LA DESAPARICIÓN DE LA MAGIA

Juan Carlos del Valle, Lost, óleo sobre tela, 40 x 30 cm
Compartir

En un rincón discreto de una subasta, me crucé hace poco con unas flores en acuarela de mi maestro, Demetrio Llordén. Al contemplarlas, me invadió la nostalgia: volví a mis años de estudiante, a la vida en el taller, al reto de buscar un rostro, aprender a componer, plantear diferentes problemas de luz; el objeto cotidiano convertido en poesía, en universo. Allí la pintura se aprendía con la mirada y la práctica, con el oficio como brújula.
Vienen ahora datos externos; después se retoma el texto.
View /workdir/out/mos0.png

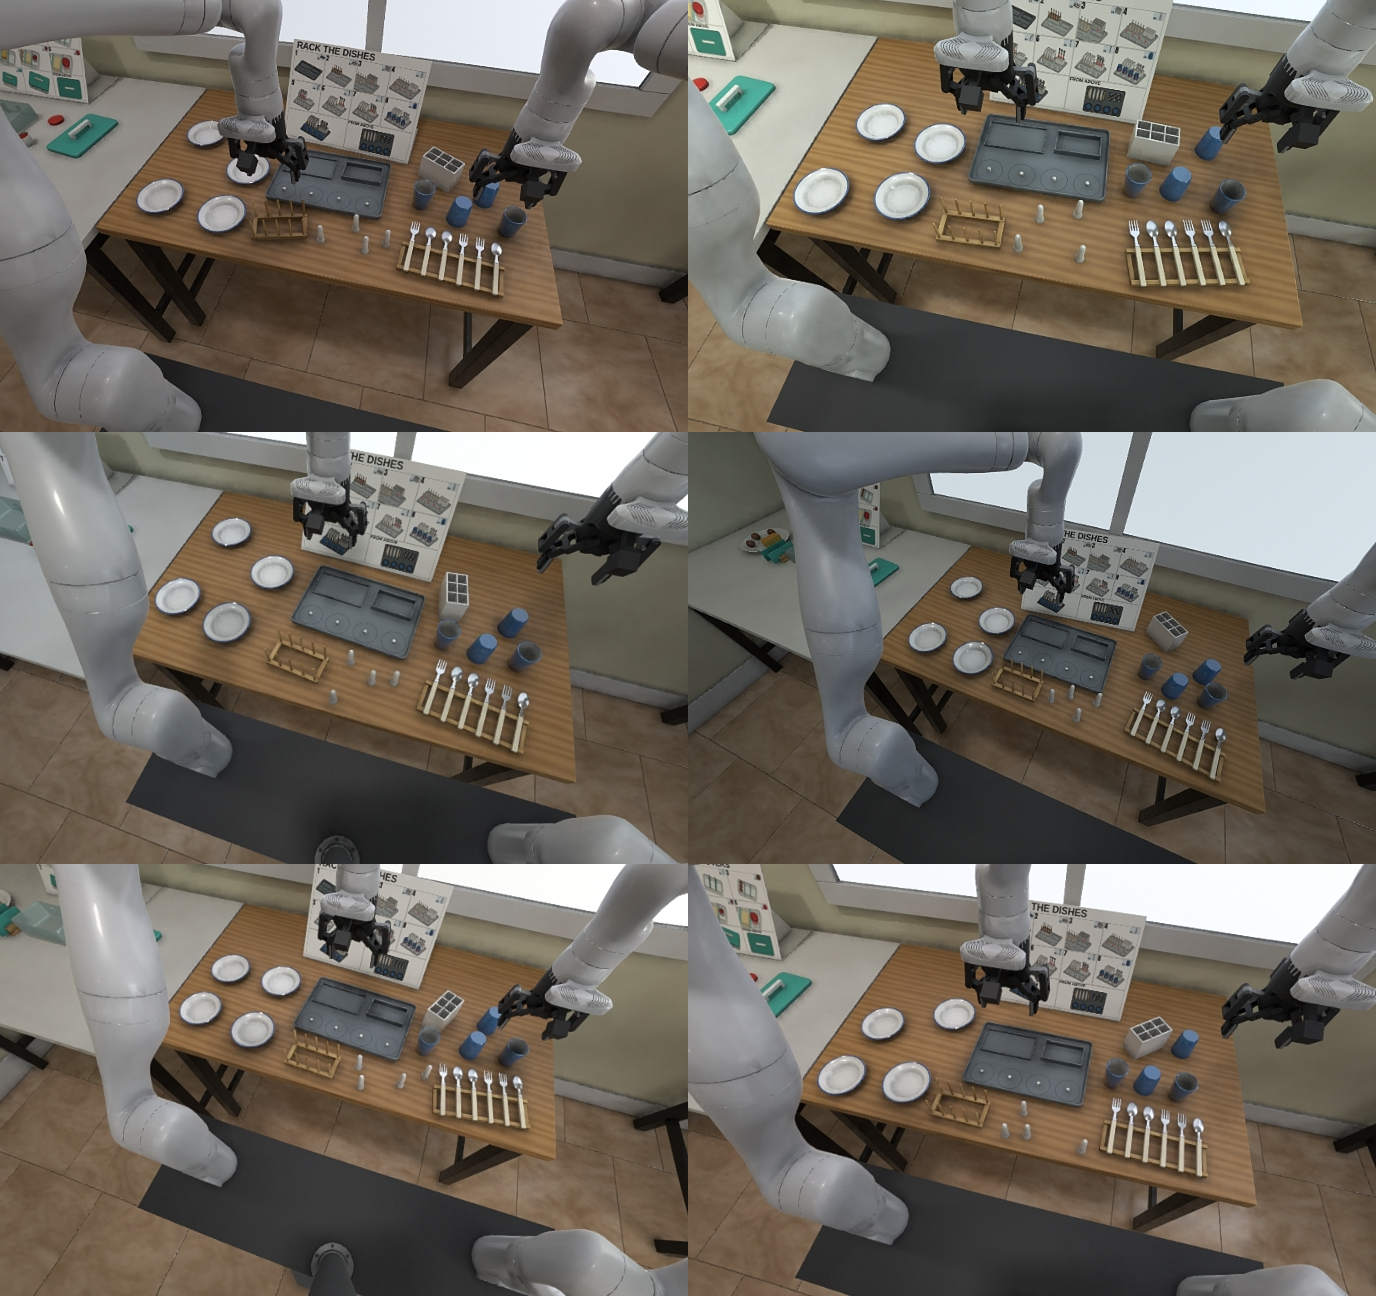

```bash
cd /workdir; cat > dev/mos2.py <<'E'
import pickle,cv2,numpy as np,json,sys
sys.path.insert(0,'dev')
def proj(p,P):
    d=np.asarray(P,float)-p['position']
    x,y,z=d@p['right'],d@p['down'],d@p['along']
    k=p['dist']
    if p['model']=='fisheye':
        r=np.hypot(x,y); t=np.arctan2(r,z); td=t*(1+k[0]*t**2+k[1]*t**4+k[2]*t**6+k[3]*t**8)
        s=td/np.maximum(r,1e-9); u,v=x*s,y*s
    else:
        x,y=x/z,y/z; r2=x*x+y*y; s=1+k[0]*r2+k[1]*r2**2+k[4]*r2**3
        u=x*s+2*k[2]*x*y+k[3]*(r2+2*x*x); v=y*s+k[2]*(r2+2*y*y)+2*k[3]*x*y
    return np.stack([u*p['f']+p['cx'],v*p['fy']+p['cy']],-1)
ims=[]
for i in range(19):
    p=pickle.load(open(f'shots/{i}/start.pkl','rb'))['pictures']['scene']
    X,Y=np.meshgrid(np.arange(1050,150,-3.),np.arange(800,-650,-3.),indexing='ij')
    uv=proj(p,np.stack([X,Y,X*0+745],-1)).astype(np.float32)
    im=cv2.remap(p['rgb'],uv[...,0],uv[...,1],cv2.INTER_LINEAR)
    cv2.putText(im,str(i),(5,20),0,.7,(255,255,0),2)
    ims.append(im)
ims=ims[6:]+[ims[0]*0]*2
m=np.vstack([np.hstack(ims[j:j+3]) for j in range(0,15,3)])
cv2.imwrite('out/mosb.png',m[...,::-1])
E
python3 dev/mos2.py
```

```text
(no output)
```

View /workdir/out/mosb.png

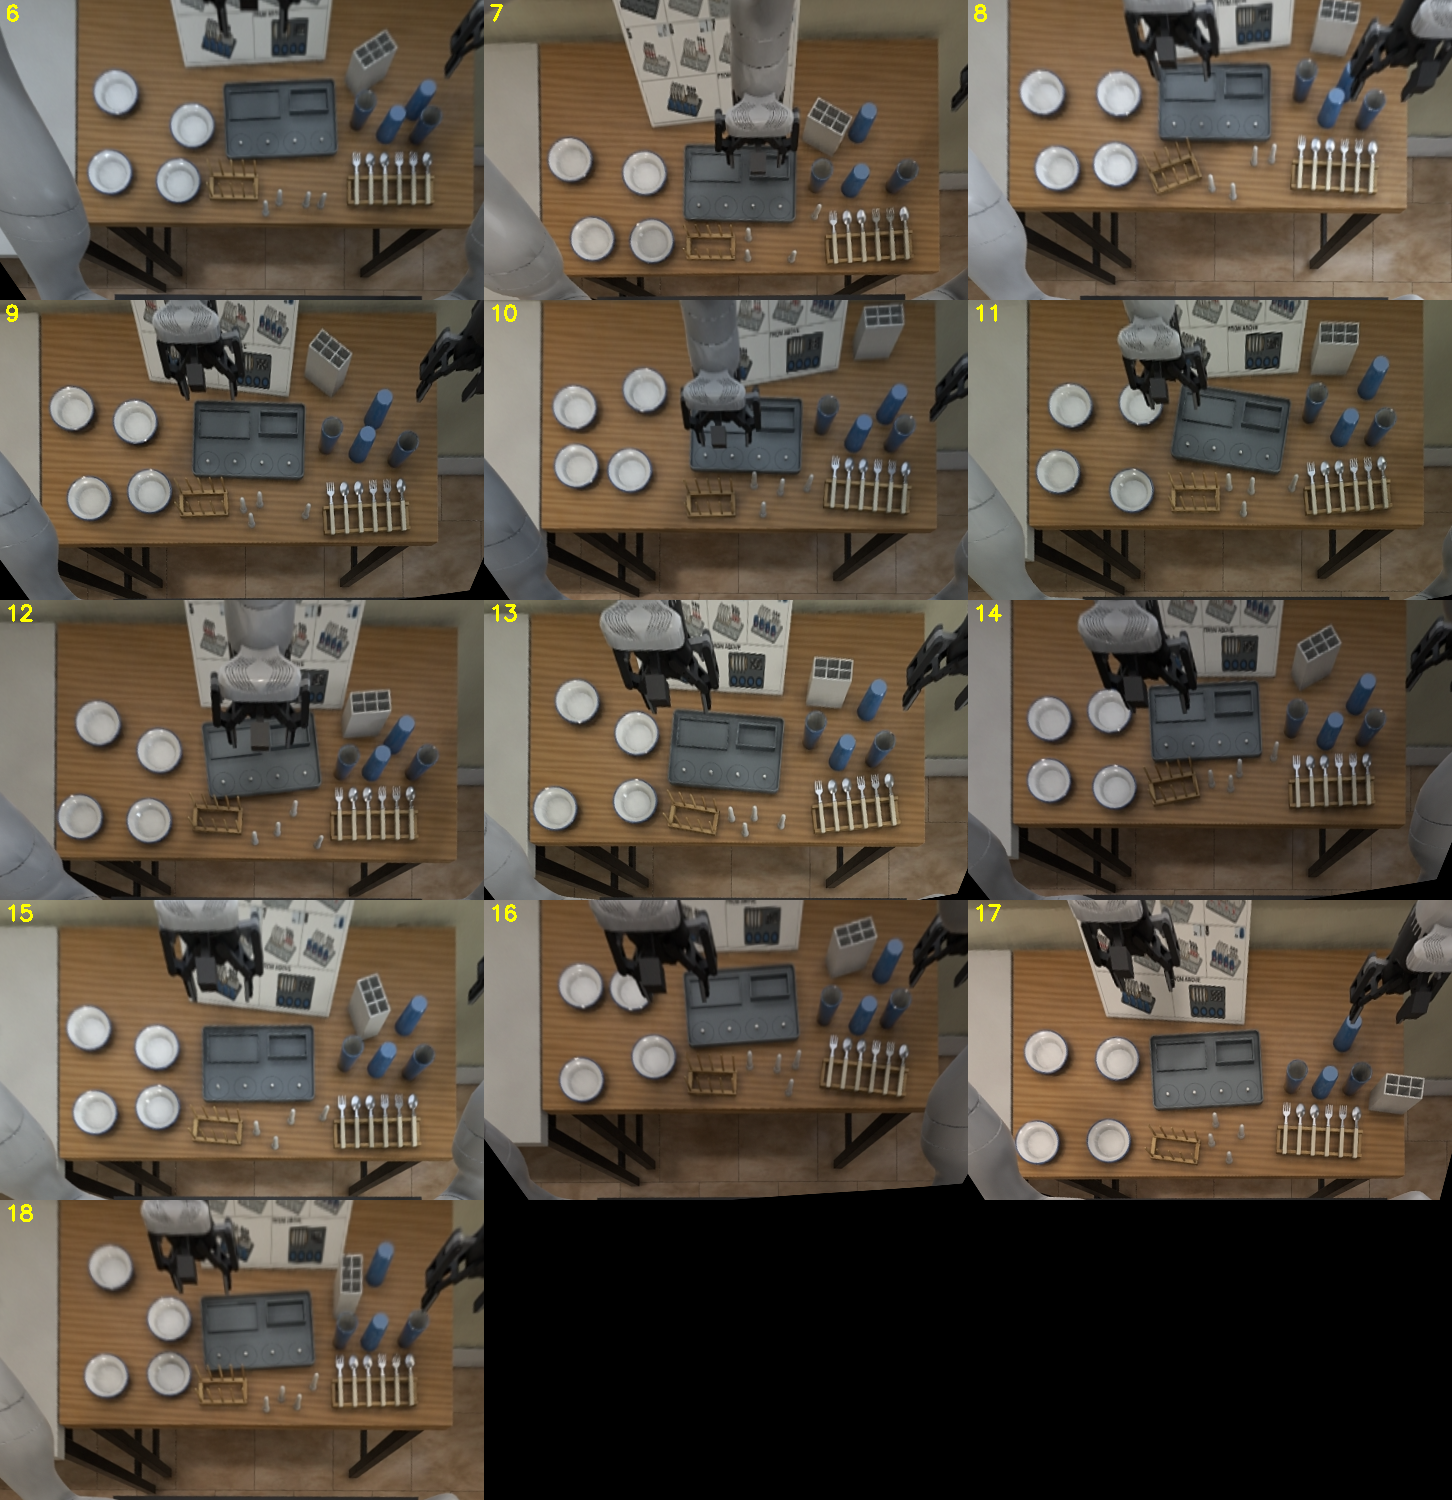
Hoy esas flores parecen hablar desde otro mundo.

Al decidir ser pintor me enfrenté a la realidad implacable de que el modelo que se había impuesto ya no giraba en torno a la vida en el taller, el oficio o siquiera, la pintura, sino al discurso que sostiene a la obra y su mercado. El concepto se volvió más importante que la ejecución. La obra ya no bastaba: había que argumentar, teorizar, redactar. En paralelo, la enseñanza también se había transformado: los talleres de dibujo y grabado cedían lugar a aulas digitales y de nuevos medios y no era raro que maestros que no sabían pintar se sentaran a enseñar pintura detrás de un escritorio durante un solo semestre.

Recientemente tuve la oportunidad de ver un documental dirigido por Carlos Saura en el que Juan Luis Arsuaga, paleoantropólogo español, explicaba que en nosotros coexisten dos almas: una racional y otra mágica. De la primera nacen la ciencia y todas las cosas útiles y prácticas; de la segunda, los mitos, los delirios, las historias y el arte. En el mundo contemporáneo la balanza se ha inclinado casi por completo hacia la primera, asfixiando a la segunda. La obra de arte contemporánea es sobre intelectualizada, necesita un aparato de justificación, una estrategia, discursos que la rodeen y sostengan. La pulsión artística, ese núcleo mágico, queda subordinada a las exigencias del mercado y de la cultura de consumo. Así se instala la idea de que el arte debe actualizarse como si fuera moda, donde la novedad se confunde con valor. Y, sin embargo, el arte no es progresivo: hablar de “lo de hoy” como si fuera superior a “lo de ayer” es caer en una premisa falsa; el arte de ahora no es mejor ni más avanzado que el arte de antes.

Esa confusión entre novedad y valor no es sino producto de la implantación del modelo americano de éxito de los años sesenta y setenta, que transformó por completo la figura del artista. Pasamos del “genio” moderno –con todos sus problemas y clichés– a una constelación de nuevos arquetipos: el artista-marca, que combina la lógica de la celebridad con la del empresario millonario; el híperintelectual, que se sostiene en el discurso antes que en la obra; el artista-activista, que legitima su trabajo a través de causas políticas o sociales; y el tecnólogo, que deposita todo el valor en la novedad tecnológica. En este esquema, lo que es un impulso vital se convierte en estrategia: hay que intelectualizar para producir, presentar, vender, encajar en la maquinaria del mercado. Lo que importa es el capital simbólico y, de preferencia, también el financiero.

Desde el origen de los tiempos, la pulsión artística ha sido inseparable de lo humano. Cuando el hombre tomó conciencia de sí mismo, misterio de misterios, lo primero que hizo fue trazar en las paredes de las cuevas: un bisonte, una mano, una figura apenas sugerida. Ese gesto inaugural no respondía a un mercado ni a un discurso: era la manera de decir “yo existo, estoy aquí”. En ese trazo primitivo convivían la magia y la necesidad vital de dejar huella.Esa pulsión no puede aniquilarse, por más que los modelos contemporáneos intenten sofocarla bajo capas de teoría, mercadotecnia o espectáculo. Siempre habrá algo en nosotros que busque transformar la experiencia en forma, traducir la emoción en imagen, capturar lo intangible y lo inexplicable. Negarle espacio a esa fuerza equivale a una erosión silenciosa, a un vaciamiento de lo humano. Nadie tiene derecho a arrebatárnosla; y quien, desde la comodidad, la apatía o el miedo, consienta en cederla, terminará pagando con la pérdida de aquello que lo hace verdaderamente humano.